Incumbent Auditor Thomas J. Buckley died on September 9, 1964, the night before the Democratic primary. Because no sticker campaign received enough votes to win the nomination, the Democratic State Committee chose Thaddeus M. Buczko to succeed Buckley for the Democratic nomination.
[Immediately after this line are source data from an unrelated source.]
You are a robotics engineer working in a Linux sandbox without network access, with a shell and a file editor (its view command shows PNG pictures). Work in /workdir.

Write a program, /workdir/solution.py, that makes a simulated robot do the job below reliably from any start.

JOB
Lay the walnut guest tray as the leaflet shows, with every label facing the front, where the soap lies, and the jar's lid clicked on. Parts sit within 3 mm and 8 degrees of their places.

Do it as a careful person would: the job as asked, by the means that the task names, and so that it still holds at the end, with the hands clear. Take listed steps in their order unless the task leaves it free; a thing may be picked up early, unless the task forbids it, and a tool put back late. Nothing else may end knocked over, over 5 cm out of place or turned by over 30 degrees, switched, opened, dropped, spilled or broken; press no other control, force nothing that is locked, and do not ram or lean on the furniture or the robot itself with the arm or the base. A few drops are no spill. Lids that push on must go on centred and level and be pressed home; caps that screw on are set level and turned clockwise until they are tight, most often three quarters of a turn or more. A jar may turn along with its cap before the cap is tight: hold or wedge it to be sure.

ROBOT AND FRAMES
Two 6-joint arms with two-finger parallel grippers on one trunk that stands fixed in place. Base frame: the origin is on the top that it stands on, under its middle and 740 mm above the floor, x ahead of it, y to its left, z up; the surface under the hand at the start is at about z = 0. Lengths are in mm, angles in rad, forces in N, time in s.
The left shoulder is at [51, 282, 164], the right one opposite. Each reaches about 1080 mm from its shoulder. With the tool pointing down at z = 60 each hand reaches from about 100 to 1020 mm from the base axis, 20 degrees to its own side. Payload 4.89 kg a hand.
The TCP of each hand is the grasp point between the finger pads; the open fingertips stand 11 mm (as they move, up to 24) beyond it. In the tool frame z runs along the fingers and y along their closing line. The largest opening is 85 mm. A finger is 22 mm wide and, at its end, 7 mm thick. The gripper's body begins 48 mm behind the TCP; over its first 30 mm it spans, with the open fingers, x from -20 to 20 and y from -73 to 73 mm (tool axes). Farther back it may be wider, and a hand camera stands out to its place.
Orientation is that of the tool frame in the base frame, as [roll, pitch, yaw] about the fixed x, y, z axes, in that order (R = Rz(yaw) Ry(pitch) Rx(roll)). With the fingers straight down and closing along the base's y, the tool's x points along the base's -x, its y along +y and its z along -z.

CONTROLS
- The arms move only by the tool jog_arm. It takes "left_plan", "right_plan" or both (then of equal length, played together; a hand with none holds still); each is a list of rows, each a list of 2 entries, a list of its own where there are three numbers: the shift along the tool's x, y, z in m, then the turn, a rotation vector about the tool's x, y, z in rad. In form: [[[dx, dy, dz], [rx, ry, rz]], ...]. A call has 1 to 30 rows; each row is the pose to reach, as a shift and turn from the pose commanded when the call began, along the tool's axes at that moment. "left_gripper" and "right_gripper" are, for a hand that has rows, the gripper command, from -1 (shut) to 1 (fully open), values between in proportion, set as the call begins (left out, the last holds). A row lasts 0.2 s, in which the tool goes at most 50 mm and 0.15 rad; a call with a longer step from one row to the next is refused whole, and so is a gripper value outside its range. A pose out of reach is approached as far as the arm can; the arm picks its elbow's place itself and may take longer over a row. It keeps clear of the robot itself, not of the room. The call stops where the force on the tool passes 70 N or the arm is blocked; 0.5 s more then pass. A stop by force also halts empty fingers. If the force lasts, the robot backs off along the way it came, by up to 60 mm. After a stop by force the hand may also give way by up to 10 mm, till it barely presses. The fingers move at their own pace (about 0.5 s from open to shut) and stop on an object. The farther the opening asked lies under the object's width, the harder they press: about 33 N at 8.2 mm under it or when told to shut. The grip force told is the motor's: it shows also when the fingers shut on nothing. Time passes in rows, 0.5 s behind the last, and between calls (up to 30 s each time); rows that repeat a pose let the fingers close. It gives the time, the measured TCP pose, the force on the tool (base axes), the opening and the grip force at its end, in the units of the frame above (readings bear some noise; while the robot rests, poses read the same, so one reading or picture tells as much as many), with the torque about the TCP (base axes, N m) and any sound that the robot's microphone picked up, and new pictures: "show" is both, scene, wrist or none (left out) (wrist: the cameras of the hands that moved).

In the general election, Buczko defeated Republican Elwynn Miller.

===Democratic primary===
====Candidates====
- Thomas J. Buckley, incumbent (died September 9, 1964)

====Results====

1964 Democratic primary for Auditor
| Party |  | Candidate | Votes | % |
|---|---|---|---|---|
|  | Democratic | Thomas J. Buckley (inc., deceased) | 375,917 | 95.95% |
|  | Write-in |  | 4,355 | 1.11% |
|  | Democratic | Rocco Antonelli (write-in) | 2,859 | 0.73% |
|  | Democratic | Richard J. Mulhern (write-in) | 2,839 | 0.73% |
|  | Democratic | Peter F. Hines (write-in) | 2,837 | 0.72% |
|  | Democratic | James Linchan (write-in) | 2,545 | 0.65% |
|  | Democratic | Raymond Rigney (write-in) | 436 | 0.11% |

====Committee vote====

Democratic Committee Vote for Replacement Nominee
| Party |  | Candidate | Votes | % |
|---|---|---|---|---|
|  | Democratic | Thaddeus M. Buczko | 40 | 56.34% |
|  | Democratic | John J. Buckley | 23 | 32.39% |
|  | Democratic | Louise Day Hicks | 7 | 9.86% |
|  | Democratic | Peter F. Hines | 1 | 1.41% |

===General election===
====Results====

1964 Massachusetts Auditor election
| Party |  | Candidate | Votes | % | ±% |
|---|---|---|---|---|---|
|  | Democratic | Thaddeus M. Buczko (incumbent) | 1,247,674 | 58.38% | −9.27 |
|  | Republican | Elwynn Miller | 868,813 | 40.66% | +9.06 |
|  | Prohibition | John C. Hedges | 11,368 | 0.53% | +0.23 |
|  | Socialist Workers | Ethelbert L. Nevens | 9,175 | 0.43% | −0.02 |
|  | Write-in |  | 9 | 0.00% | Steady |

==United States Senate==

Democrat Ted Kennedy was re-elected over Republican Howard J. Whitmore, Jr., Socialist Labor candidate Lawrence Gilfedder, and Prohibition candidate Grace F. Luder.